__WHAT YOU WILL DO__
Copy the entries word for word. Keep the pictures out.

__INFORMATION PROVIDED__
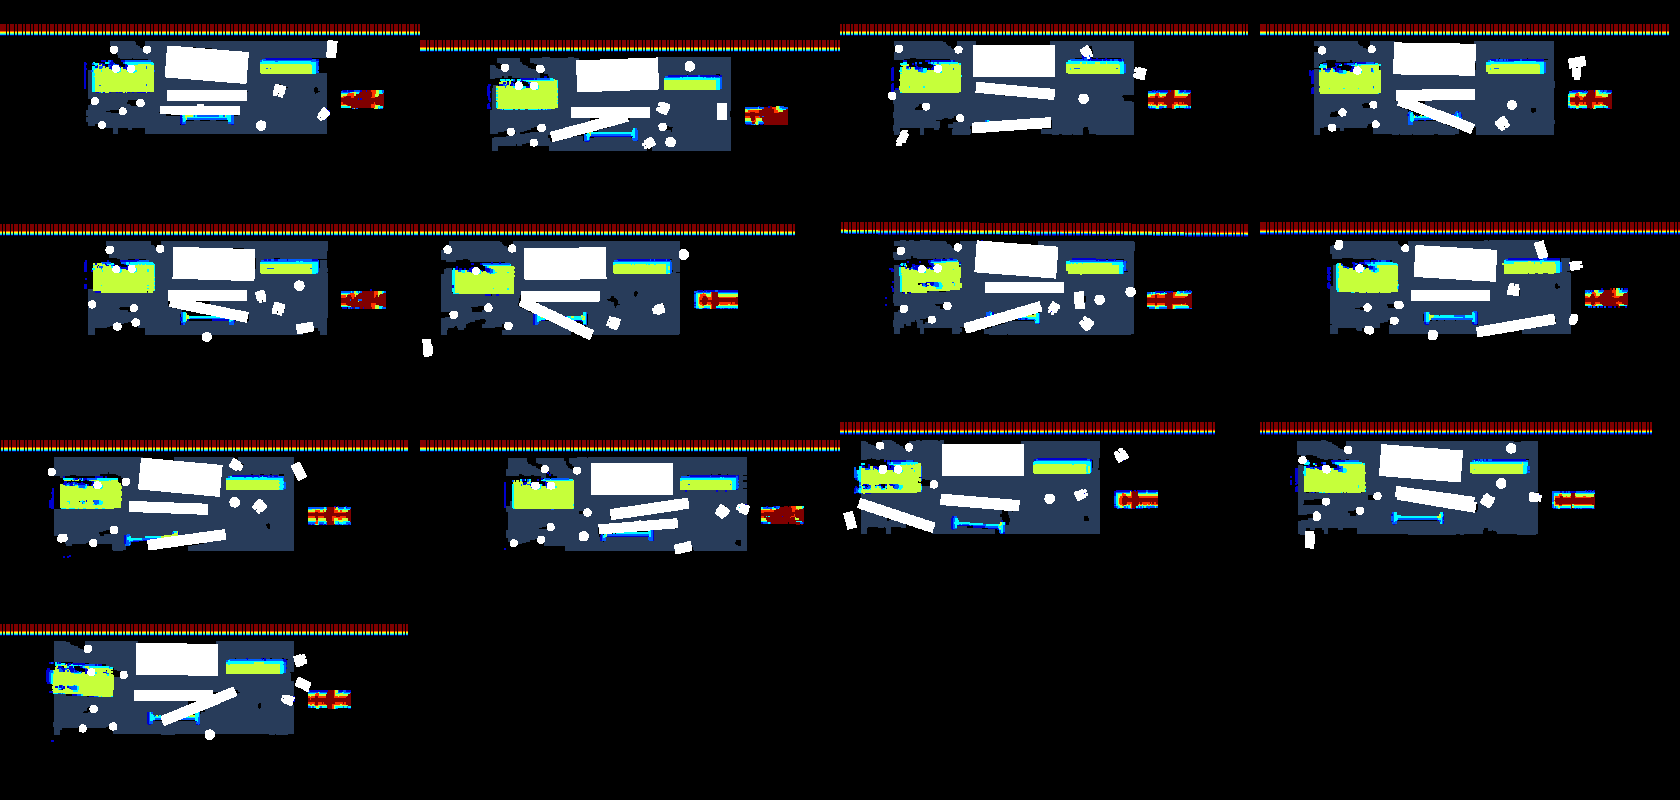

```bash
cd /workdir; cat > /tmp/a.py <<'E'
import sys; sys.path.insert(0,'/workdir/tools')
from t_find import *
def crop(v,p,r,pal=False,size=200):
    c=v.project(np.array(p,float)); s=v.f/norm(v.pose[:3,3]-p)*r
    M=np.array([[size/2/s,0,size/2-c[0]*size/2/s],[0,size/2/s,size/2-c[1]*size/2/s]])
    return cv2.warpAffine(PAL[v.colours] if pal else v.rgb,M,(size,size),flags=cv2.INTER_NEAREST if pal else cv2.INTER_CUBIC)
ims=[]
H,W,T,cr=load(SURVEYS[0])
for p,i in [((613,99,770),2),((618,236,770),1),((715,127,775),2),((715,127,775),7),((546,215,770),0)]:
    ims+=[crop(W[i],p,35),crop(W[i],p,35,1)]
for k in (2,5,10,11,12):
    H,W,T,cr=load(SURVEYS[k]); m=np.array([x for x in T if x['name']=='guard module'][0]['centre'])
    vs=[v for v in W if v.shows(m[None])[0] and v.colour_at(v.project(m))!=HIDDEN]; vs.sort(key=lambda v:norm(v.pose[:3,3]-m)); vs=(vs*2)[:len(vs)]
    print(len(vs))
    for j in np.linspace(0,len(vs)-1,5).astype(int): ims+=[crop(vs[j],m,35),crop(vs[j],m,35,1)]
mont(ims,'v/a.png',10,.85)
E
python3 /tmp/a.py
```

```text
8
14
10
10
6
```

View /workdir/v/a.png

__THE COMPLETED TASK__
```bash
cd /workdir; cat > /tmp/a.py <<'E'
import sys; sys.path.insert(0,'/workdir/tools')
from t_find import *
def crop(v,p,r,pal=False,size=200):
    c=v.project(np.array(p,float)); s=v.f/norm(v.pose[:3,3]-p)*r
    M=np.array([[size/2/s,0,size/2-c[0]*size/2/s],[0,size/2/s,size/2-c[1]*size/2/s]])
    return cv2.warpAffine(PAL[v.colours] if pal else v.rgb,M,(size,size),flags=cv2.INTER_NEAREST if pal else cv2.INTER_CUBIC)
ims=[]
H,W,T,cr=load(SURVEYS[0])
for p,i in [((613,99,770),2),((618,236,770),1),((715,127,775),2),((715,127,775),7),((546,215,770),0)]:
    ims+=[crop(W[i],p,35),crop(W[i],p,35,1)]
for k in (2,5,10,11,12):
    H,W,T,cr=load(SURVEYS[k]); m=np.array([x for x in T if x['name']=='guard module'][0]['centre'])
    vs=[v for v in W if v.shows(m[None])[0] and v.colour_at(v.project(m))!=HIDDEN]; vs.sort(key=lambda v:norm(v.pose[:3,3]-m)); vs=(vs*2)[:len(vs)]
    print(len(vs))
    for j in np.linspace(0,len(vs)-1,5).astype(int): ims+=[crop(vs[j],m,35),crop(vs[j],m,35,1)]
mont(ims,'v/a.png',10,.85)
E
python3 /tmp/a.py
```

```text
8
14
10
10
6
```

View /workdir/v/a.png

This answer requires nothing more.